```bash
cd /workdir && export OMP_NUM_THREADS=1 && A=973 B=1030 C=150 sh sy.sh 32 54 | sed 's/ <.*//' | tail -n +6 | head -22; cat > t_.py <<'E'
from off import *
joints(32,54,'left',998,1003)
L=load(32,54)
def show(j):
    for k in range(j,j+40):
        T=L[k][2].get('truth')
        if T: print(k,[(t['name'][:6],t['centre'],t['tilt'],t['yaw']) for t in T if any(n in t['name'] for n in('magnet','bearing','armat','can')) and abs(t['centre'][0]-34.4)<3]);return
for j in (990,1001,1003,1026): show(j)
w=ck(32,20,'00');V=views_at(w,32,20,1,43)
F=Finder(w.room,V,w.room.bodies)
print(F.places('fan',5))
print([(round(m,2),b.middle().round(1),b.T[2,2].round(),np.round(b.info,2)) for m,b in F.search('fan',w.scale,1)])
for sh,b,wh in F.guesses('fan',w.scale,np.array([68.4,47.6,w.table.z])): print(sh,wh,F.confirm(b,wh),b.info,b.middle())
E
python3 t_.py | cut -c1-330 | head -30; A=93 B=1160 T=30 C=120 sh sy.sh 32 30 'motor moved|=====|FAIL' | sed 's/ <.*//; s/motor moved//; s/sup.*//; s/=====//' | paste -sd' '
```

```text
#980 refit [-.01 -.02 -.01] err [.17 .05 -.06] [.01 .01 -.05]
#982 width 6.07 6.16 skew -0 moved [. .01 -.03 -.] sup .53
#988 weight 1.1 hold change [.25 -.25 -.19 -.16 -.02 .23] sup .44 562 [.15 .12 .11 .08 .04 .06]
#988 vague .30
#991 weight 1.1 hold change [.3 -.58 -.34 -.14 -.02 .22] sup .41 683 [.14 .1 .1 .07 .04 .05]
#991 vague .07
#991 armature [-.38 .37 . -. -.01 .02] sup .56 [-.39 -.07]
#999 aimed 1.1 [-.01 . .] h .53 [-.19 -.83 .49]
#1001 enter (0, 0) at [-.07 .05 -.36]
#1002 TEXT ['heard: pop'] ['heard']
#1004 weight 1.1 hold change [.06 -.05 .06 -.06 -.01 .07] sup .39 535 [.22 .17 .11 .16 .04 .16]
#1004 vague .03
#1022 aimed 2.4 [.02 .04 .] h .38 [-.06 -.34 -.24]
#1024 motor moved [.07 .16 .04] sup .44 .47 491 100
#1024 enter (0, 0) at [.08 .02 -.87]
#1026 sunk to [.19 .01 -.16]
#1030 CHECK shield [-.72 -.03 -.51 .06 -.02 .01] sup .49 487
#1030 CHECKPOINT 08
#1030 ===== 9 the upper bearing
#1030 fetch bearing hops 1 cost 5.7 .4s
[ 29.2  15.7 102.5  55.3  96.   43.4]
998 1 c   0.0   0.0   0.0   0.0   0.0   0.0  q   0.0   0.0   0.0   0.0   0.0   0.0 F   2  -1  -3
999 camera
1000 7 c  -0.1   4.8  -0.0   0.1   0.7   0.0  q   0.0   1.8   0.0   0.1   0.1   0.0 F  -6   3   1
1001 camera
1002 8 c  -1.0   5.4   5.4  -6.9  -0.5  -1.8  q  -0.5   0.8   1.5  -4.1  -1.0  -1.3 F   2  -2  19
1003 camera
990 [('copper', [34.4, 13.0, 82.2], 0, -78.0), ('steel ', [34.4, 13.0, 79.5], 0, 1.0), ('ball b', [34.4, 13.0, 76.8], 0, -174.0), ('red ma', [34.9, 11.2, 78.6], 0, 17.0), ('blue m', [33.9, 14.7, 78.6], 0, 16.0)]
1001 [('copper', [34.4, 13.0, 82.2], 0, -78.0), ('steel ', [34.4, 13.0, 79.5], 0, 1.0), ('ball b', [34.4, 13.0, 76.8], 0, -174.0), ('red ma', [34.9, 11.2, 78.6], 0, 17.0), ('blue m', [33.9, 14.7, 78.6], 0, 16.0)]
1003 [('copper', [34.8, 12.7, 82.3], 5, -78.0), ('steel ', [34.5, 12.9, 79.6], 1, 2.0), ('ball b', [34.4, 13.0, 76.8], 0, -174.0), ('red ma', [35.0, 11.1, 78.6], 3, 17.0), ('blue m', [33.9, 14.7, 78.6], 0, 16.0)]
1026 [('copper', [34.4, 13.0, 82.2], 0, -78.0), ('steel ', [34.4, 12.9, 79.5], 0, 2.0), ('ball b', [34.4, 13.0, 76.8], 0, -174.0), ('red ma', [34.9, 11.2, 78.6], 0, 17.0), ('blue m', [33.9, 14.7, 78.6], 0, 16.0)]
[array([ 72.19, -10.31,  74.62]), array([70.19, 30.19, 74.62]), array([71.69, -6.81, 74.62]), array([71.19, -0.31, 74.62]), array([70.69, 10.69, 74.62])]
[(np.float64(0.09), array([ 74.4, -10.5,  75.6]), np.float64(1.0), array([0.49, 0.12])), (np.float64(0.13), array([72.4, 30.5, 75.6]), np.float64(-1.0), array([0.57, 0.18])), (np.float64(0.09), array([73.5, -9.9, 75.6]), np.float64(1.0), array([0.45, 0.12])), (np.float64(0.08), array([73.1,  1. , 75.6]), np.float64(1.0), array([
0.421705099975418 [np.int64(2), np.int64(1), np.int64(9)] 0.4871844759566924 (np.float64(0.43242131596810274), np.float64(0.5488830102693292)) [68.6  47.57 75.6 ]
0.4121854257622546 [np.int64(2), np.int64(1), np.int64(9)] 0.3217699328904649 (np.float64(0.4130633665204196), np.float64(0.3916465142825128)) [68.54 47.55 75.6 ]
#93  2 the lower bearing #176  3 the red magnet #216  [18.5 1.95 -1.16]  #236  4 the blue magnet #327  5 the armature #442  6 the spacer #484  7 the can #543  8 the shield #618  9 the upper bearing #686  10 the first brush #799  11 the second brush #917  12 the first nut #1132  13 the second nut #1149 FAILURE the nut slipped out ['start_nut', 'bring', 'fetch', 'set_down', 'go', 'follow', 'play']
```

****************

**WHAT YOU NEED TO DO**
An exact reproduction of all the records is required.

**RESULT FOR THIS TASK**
```bash
cd /workdir && export OMP_NUM_THREADS=1 && A=973 B=1030 C=150 sh sy.sh 32 54 | sed 's/ <.*//' | tail -n +6 | head -22; cat > t_.py <<'E'
from off import *
joints(32,54,'left',998,1003)
L=load(32,54)
def show(j):
    for k in range(j,j+40):
        T=L[k][2].get('truth')
        if T: print(k,[(t['name'][:6],t['centre'],t['tilt'],t['yaw']) for t in T if any(n in t['name'] for n in('magnet','bearing','armat','can')) and abs(t['centre'][0]-34.4)<3]);return
for j in (990,1001,1003,1026): show(j)
w=ck(32,20,'00');V=views_at(w,32,20,1,43)
F=Finder(w.room,V,w.room.bodies)
print(F.places('fan',5))
print([(round(m,2),b.middle().round(1),b.T[2,2].round(),np.round(b.info,2)) for m,b in F.search('fan',w.scale,1)])
for sh,b,wh in F.guesses('fan',w.scale,np.array([68.4,47.6,w.table.z])): print(sh,wh,F.confirm(b,wh),b.info,b.middle())
E
python3 t_.py | cut -c1-330 | head -30; A=93 B=1160 T=30 C=120 sh sy.sh 32 30 'motor moved|=====|FAIL' | sed 's/ <.*//; s/motor moved//; s/sup.*//; s/=====//' | paste -sd' '
```

```text
#980 refit [-.01 -.02 -.01] err [.17 .05 -.06] [.01 .01 -.05]
#982 width 6.07 6.16 skew -0 moved [. .01 -.03 -.] sup .53
#988 weight 1.1 hold change [.25 -.25 -.19 -.16 -.02 .23] sup .44 562 [.15 .12 .11 .08 .04 .06]
#988 vague .30
#991 weight 1.1 hold change [.3 -.58 -.34 -.14 -.02 .22] sup .41 683 [.14 .1 .1 .07 .04 .05]
#991 vague .07
#991 armature [-.38 .37 . -. -.01 .02] sup .56 [-.39 -.07]
#999 aimed 1.1 [-.01 . .] h .53 [-.19 -.83 .49]
#1001 enter (0, 0) at [-.07 .05 -.36]
#1002 TEXT ['heard: pop'] ['heard']
#1004 weight 1.1 hold change [.06 -.05 .06 -.06 -.01 .07] sup .39 535 [.22 .17 .11 .16 .04 .16]
#1004 vague .03
#1022 aimed 2.4 [.02 .04 .] h .38 [-.06 -.34 -.24]
#1024 motor moved [.07 .16 .04] sup .44 .47 491 100
#1024 enter (0, 0) at [.08 .02 -.87]
#1026 sunk to [.19 .01 -.16]
#1030 CHECK shield [-.72 -.03 -.51 .06 -.02 .01] sup .49 487
#1030 CHECKPOINT 08
#1030 ===== 9 the upper bearing
#1030 fetch bearing hops 1 cost 5.7 .4s
[ 29.2  15.7 102.5  55.3  96.   43.4]
998 1 c   0.0   0.0   0.0   0.0   0.0   0.0  q   0.0   0.0   0.0   0.0   0.0   0.0 F   2  -1  -3
999 camera
1000 7 c  -0.1   4.8  -0.0   0.1   0.7   0.0  q   0.0   1.8   0.0   0.1   0.1   0.0 F  -6   3   1
1001 camera
1002 8 c  -1.0   5.4   5.4  -6.9  -0.5  -1.8  q  -0.5   0.8   1.5  -4.1  -1.0  -1.3 F   2  -2  19
1003 camera
990 [('copper', [34.4, 13.0, 82.2], 0, -78.0), ('steel ', [34.4, 13.0, 79.5], 0, 1.0), ('ball b', [34.4, 13.0, 76.8], 0, -174.0), ('red ma', [34.9, 11.2, 78.6], 0, 17.0), ('blue m', [33.9, 14.7, 78.6], 0, 16.0)]
1001 [('copper', [34.4, 13.0, 82.2], 0, -78.0), ('steel ', [34.4, 13.0, 79.5], 0, 1.0), ('ball b', [34.4, 13.0, 76.8], 0, -174.0), ('red ma', [34.9, 11.2, 78.6], 0, 17.0), ('blue m', [33.9, 14.7, 78.6], 0, 16.0)]
1003 [('copper', [34.8, 12.7, 82.3], 5, -78.0), ('steel ', [34.5, 12.9, 79.6], 1, 2.0), ('ball b', [34.4, 13.0, 76.8], 0, -174.0), ('red ma', [35.0, 11.1, 78.6], 3, 17.0), ('blue m', [33.9, 14.7, 78.6], 0, 16.0)]
1026 [('copper', [34.4, 13.0, 82.2], 0, -78.0), ('steel ', [34.4, 12.9, 79.5], 0, 2.0), ('ball b', [34.4, 13.0, 76.8], 0, -174.0), ('red ma', [34.9, 11.2, 78.6], 0, 17.0), ('blue m', [33.9, 14.7, 78.6], 0, 16.0)]
[array([ 72.19, -10.31,  74.62]), array([70.19, 30.19, 74.62]), array([71.69, -6.81, 74.62]), array([71.19, -0.31, 74.62]), array([70.69, 10.69, 74.62])]
[(np.float64(0.09), array([ 74.4, -10.5,  75.6]), np.float64(1.0), array([0.49, 0.12])), (np.float64(0.13), array([72.4, 30.5, 75.6]), np.float64(-1.0), array([0.57, 0.18])), (np.float64(0.09), array([73.5, -9.9, 75.6]), np.float64(1.0), array([0.45, 0.12])), (np.float64(0.08), array([73.1,  1. , 75.6]), np.float64(1.0), array([
0.421705099975418 [np.int64(2), np.int64(1), np.int64(9)] 0.4871844759566924 (np.float64(0.43242131596810274), np.float64(0.5488830102693292)) [68.6  47.57 75.6 ]
0.4121854257622546 [np.int64(2), np.int64(1), np.int64(9)] 0.3217699328904649 (np.float64(0.4130633665204196), np.float64(0.3916465142825128)) [68.54 47.55 75.6 ]
#93  2 the lower bearing #176  3 the red magnet #216  [18.5 1.95 -1.16]  #236  4 the blue magnet #327  5 the armature #442  6 the spacer #484  7 the can #543  8 the shield #618  9 the upper bearing #686  10 the first brush #799  11 the second brush #917  12 the first nut #1132  13 the second nut #1149 FAILURE the nut slipped out ['start_nut', 'bring', 'fetch', 'set_down', 'go', 'follow', 'play']
```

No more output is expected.